Wiceminister przypomniał, że w Polsce wykonano już ponad 43 miliony szczepień, a zgłoszono po nich 16 tysięcy niepożądanych odczynów. Podkreślił, że procentowano najwięcej jest odczynów łagodnych - 85,1 proc., objawiających się zwykle bólem w miejscu zaszczepienia, czy też zaczerwienieniem. - Nie ma ani jednego zgonu, który miałby związek z podaniem szczepionki przeciw COVID-19. Podkreślam, nikt w Polsce nie zmarł z powodu podania szczepionki przeciwko COVID-19 - powiedział.
Dodał, że "33 przypadki śmierci mają zbieżność czasową z podaniem szczepionki, ale nie jest to udowodniony wpływ, że zgon był po podaniu szczepionki".
Zacieśnione obostrzenia przed świętami
Według najnowszych decyzji rządu od 15 grudnia zmienią się limity osób w transporcie publicznym, obiektach sakralnych, hotelach, lokalach gastronomicznych, kinach czy teatrach.

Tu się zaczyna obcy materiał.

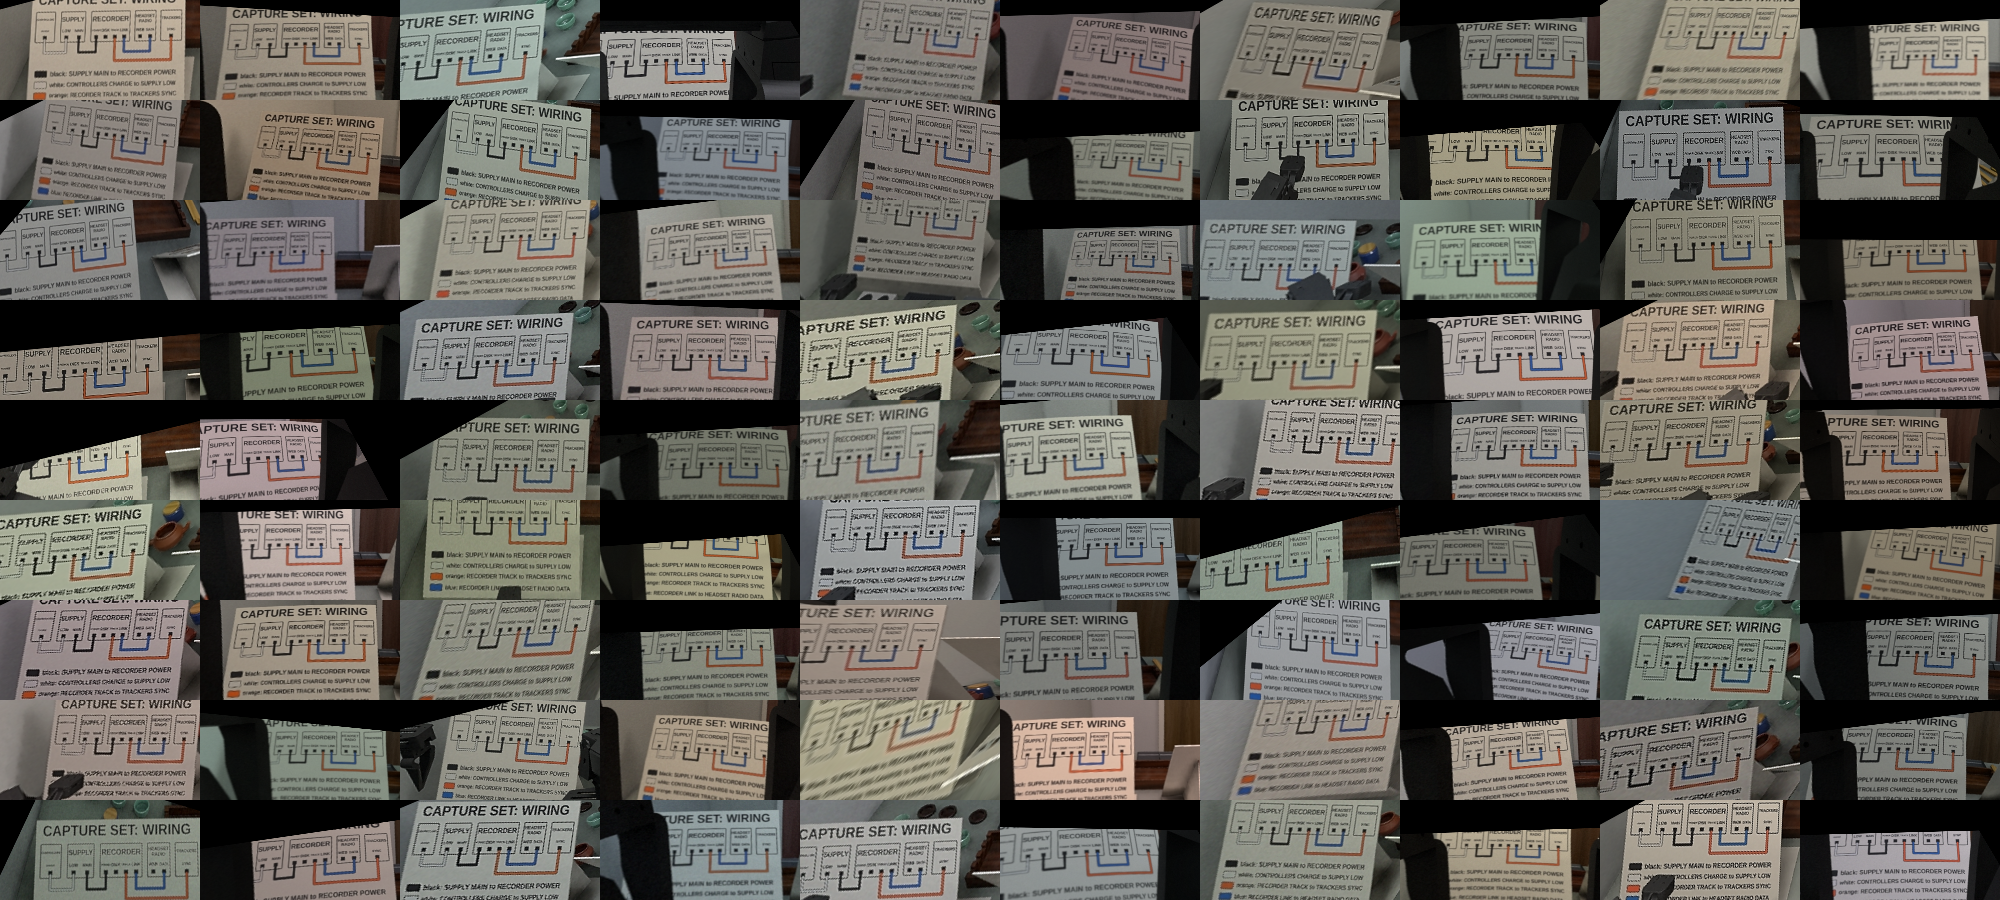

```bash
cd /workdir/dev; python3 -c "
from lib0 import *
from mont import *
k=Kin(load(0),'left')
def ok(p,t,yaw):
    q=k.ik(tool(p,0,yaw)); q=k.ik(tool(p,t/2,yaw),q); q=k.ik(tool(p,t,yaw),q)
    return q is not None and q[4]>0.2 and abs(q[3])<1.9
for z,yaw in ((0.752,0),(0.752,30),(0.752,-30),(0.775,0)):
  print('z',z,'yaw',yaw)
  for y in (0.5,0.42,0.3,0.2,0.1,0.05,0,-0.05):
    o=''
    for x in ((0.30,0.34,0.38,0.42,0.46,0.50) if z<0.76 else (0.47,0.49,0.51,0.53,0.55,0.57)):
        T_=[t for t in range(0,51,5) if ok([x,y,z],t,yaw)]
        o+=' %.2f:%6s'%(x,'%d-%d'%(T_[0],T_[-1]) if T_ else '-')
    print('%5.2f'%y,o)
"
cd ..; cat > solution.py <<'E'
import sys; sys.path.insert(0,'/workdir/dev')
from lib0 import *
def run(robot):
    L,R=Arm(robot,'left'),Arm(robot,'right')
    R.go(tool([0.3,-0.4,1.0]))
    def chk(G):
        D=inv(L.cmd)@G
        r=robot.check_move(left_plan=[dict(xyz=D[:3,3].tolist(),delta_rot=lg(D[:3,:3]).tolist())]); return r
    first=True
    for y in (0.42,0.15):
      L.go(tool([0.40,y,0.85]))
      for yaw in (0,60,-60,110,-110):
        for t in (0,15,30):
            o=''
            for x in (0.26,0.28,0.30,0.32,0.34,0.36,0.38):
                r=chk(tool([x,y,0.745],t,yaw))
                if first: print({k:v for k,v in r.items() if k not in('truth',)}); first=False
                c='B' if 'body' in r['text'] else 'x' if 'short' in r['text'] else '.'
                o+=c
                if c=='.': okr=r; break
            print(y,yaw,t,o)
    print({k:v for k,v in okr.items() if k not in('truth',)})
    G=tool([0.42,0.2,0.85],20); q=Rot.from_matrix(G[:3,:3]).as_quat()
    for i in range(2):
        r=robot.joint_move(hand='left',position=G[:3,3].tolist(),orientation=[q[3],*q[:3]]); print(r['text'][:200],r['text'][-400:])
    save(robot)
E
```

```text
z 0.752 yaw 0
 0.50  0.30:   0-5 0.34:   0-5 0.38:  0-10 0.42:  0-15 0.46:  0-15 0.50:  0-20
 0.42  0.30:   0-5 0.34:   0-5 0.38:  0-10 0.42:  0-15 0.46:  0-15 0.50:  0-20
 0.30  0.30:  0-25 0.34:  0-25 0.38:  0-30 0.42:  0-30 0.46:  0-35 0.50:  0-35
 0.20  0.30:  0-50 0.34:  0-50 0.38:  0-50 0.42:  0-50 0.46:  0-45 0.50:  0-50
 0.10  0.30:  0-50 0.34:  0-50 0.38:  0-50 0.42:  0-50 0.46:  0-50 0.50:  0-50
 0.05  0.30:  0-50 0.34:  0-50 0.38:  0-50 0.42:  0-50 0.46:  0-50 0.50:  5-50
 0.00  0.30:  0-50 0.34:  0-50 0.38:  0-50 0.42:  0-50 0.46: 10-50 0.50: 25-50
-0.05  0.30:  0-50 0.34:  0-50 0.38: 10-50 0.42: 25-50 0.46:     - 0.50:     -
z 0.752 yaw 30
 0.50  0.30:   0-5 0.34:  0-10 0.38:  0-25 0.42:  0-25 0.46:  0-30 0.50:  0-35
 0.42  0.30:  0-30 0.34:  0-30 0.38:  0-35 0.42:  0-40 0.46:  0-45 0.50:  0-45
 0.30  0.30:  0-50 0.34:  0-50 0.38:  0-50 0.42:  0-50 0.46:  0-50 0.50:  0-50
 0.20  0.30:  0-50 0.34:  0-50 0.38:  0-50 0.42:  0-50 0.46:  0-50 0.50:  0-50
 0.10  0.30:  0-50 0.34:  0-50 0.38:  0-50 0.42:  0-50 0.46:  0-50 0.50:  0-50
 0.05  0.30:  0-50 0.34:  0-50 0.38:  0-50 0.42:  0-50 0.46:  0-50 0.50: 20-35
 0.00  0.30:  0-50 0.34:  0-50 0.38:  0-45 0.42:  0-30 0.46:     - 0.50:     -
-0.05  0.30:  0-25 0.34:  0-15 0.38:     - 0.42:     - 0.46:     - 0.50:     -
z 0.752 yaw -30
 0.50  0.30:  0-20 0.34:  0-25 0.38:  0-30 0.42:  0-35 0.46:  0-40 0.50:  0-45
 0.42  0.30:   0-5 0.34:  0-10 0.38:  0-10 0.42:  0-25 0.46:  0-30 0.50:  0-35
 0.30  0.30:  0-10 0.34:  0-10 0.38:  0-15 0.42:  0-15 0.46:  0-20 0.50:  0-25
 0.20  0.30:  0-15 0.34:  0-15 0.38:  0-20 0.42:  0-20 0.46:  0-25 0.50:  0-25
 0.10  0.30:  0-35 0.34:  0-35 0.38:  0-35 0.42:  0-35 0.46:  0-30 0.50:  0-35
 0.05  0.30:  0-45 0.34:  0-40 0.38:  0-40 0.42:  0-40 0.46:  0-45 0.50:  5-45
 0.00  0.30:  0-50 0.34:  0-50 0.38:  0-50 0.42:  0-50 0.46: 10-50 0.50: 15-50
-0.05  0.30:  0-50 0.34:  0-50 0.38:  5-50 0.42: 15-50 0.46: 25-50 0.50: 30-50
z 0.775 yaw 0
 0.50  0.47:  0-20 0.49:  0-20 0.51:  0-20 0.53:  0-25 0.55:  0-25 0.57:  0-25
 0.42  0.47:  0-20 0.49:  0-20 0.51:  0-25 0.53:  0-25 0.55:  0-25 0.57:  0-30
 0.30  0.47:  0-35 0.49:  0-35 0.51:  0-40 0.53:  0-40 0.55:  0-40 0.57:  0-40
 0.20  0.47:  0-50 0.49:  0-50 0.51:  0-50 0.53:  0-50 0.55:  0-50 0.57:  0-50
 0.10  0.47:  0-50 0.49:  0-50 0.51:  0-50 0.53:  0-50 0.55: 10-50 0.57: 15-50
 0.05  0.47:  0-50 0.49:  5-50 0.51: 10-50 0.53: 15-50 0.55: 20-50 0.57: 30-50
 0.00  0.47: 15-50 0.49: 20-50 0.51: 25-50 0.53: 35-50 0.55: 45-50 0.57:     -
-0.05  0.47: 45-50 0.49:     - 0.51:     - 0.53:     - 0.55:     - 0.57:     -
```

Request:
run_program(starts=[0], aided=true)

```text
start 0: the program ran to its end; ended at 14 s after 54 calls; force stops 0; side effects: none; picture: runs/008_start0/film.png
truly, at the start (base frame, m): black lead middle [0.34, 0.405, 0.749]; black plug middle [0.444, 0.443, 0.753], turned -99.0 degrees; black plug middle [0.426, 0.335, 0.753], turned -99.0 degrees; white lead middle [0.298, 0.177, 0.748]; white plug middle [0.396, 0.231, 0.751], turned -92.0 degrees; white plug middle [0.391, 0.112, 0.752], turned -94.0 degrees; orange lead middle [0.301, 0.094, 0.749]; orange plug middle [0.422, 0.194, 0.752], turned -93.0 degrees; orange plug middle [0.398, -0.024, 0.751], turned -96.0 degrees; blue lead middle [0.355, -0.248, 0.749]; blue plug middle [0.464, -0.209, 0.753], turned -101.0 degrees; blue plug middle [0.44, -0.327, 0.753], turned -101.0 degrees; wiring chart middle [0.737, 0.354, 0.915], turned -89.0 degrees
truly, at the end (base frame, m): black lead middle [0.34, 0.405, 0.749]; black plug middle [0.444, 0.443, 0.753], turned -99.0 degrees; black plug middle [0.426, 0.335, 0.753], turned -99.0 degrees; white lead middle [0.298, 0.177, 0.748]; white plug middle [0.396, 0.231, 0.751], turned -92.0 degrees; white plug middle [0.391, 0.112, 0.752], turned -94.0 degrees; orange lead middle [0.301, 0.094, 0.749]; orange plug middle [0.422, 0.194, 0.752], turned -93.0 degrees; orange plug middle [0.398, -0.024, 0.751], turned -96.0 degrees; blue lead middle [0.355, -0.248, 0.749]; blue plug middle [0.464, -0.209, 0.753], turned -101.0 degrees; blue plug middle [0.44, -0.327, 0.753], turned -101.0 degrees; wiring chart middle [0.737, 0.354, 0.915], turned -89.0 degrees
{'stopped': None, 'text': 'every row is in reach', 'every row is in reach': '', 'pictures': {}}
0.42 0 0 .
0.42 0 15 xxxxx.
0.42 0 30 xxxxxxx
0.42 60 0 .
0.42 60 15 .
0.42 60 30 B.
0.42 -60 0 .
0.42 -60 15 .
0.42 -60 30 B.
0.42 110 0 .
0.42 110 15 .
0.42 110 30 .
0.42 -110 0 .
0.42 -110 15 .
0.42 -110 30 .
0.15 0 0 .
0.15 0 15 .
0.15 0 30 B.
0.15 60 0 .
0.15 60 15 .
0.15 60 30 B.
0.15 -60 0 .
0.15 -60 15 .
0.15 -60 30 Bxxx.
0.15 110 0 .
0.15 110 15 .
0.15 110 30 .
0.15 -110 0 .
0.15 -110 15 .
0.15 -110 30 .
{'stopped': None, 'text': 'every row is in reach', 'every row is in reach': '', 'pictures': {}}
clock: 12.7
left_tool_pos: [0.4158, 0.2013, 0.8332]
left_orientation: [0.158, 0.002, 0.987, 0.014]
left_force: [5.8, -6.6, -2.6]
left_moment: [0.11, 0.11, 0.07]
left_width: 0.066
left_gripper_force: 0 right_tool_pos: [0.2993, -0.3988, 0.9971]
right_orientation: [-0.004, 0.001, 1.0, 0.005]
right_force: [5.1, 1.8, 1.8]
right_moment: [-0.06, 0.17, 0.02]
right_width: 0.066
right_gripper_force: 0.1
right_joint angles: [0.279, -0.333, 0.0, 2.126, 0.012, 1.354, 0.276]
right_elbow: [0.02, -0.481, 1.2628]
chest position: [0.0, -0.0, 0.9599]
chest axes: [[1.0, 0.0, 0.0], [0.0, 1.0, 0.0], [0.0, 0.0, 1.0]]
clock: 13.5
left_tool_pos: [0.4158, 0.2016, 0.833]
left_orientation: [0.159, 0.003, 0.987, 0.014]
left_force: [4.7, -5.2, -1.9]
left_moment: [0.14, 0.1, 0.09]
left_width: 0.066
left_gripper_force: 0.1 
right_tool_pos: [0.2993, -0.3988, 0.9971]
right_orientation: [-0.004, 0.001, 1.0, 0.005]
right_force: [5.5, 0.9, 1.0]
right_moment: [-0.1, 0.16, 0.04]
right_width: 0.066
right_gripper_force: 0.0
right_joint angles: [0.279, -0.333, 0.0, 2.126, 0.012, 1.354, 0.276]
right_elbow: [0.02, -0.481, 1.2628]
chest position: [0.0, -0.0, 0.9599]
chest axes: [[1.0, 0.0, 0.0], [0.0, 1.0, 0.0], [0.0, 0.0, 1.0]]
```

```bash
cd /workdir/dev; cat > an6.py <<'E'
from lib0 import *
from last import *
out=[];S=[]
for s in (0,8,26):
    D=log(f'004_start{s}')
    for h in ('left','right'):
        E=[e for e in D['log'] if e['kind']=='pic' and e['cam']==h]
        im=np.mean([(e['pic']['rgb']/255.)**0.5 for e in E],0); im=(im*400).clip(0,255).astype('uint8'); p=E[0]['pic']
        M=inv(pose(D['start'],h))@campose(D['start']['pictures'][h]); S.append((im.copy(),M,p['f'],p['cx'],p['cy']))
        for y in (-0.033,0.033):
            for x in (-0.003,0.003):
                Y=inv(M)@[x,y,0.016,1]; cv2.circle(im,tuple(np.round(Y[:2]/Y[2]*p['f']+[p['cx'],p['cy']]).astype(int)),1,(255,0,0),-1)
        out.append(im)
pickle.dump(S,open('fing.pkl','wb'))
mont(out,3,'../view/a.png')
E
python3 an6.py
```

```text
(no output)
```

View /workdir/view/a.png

Zwiększenie limitu będzie możliwe tylko dla osób zaszczepionych zweryfikowanych przez przedsiębiorcę za pomocą certyfikatu COVID-19.
Kluby nocne i dyskoteki zostaną zamknięte (wyjątkiem będzie noc sylwestrowa). Od 20 grudnia do 9 stycznia uczniowie szkół podstawowych i ponadpodstawowych będą uczyć się zdalnie.
Zmiany obejmą także testowanie na koronawirusa - każda osoba, która przyleci do Polski spoza strefy Schengen, będzie musiała wykonać test. Taki obowiązek będą mieć także współdomownicy osoby zakażonej koronawirusem. Zaszczepienie nie będzie - w obu przypadkach - zwalniać z obowiązku testu.
CZYTAJ WIĘCEJ: Surowsze obostrzenia od 15 grudnia
Od 1 marca będzie obowiązek szczepień przeciw COVID-19 dla trzech grup zawodowych: medyków, nauczycieli oraz służb mundurowych.